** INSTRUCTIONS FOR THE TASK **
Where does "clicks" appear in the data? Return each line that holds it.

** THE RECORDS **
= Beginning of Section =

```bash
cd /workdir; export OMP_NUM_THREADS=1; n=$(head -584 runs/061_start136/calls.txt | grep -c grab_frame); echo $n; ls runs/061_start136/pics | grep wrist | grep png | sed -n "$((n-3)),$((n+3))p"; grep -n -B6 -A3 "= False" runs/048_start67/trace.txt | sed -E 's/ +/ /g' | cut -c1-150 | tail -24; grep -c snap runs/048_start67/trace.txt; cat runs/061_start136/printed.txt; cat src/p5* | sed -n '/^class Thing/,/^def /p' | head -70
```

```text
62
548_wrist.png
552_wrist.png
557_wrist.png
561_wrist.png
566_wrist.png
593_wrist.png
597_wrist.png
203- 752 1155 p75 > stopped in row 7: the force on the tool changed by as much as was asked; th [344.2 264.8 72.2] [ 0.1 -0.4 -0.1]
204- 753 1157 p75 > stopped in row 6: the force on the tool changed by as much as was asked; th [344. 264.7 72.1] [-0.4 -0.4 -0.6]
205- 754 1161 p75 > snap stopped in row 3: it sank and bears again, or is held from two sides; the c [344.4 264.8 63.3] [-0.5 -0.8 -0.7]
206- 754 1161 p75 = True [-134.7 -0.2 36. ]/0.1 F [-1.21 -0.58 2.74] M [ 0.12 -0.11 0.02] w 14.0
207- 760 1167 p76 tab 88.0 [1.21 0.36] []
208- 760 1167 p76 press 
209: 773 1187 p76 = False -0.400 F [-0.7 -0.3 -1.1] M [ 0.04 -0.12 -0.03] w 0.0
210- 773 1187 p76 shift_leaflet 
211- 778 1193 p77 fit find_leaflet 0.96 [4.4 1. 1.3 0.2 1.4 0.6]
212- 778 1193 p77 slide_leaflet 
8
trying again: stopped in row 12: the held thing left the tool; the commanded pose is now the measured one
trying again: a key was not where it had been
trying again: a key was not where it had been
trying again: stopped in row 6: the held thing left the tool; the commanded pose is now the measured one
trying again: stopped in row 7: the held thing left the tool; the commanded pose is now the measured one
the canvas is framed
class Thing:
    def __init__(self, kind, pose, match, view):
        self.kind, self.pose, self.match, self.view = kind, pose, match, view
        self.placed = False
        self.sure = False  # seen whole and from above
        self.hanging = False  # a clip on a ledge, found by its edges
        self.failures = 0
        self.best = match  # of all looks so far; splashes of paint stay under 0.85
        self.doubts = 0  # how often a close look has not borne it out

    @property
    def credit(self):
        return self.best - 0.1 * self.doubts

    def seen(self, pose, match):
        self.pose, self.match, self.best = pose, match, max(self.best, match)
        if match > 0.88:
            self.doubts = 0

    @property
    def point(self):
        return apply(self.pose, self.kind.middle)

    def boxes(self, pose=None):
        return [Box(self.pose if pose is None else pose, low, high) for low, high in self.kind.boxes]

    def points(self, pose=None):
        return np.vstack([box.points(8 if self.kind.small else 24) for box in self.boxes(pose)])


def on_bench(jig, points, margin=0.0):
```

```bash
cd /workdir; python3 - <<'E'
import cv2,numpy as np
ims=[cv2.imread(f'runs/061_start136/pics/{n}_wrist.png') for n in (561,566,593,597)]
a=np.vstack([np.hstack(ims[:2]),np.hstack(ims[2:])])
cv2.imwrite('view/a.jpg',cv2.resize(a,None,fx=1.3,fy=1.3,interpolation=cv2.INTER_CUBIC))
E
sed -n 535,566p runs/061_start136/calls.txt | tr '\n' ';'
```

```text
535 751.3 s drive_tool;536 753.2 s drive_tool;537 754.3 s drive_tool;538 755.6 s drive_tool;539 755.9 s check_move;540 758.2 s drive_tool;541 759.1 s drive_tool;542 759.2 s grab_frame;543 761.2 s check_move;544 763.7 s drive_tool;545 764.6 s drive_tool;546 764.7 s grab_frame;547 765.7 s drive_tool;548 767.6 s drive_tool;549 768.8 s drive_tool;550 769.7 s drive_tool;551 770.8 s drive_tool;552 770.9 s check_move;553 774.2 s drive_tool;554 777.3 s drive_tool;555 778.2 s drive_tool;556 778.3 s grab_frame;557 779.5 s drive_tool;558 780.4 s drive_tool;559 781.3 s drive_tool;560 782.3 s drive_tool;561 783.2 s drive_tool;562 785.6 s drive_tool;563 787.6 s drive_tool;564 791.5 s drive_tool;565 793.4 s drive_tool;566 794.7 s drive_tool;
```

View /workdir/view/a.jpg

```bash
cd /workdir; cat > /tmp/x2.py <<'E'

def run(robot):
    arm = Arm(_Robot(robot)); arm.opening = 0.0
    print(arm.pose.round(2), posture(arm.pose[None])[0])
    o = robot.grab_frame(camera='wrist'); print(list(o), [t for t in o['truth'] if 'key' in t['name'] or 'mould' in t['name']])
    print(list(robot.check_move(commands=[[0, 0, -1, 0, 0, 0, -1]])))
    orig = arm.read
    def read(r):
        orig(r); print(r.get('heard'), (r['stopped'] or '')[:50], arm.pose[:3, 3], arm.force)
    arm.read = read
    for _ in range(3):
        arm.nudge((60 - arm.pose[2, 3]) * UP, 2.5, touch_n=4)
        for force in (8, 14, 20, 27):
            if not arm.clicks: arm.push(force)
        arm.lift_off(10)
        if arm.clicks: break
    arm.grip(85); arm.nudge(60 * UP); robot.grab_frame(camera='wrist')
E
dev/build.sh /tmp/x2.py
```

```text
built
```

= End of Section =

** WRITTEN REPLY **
            if not arm.clicks: arm.push(force)
        if arm.clicks: break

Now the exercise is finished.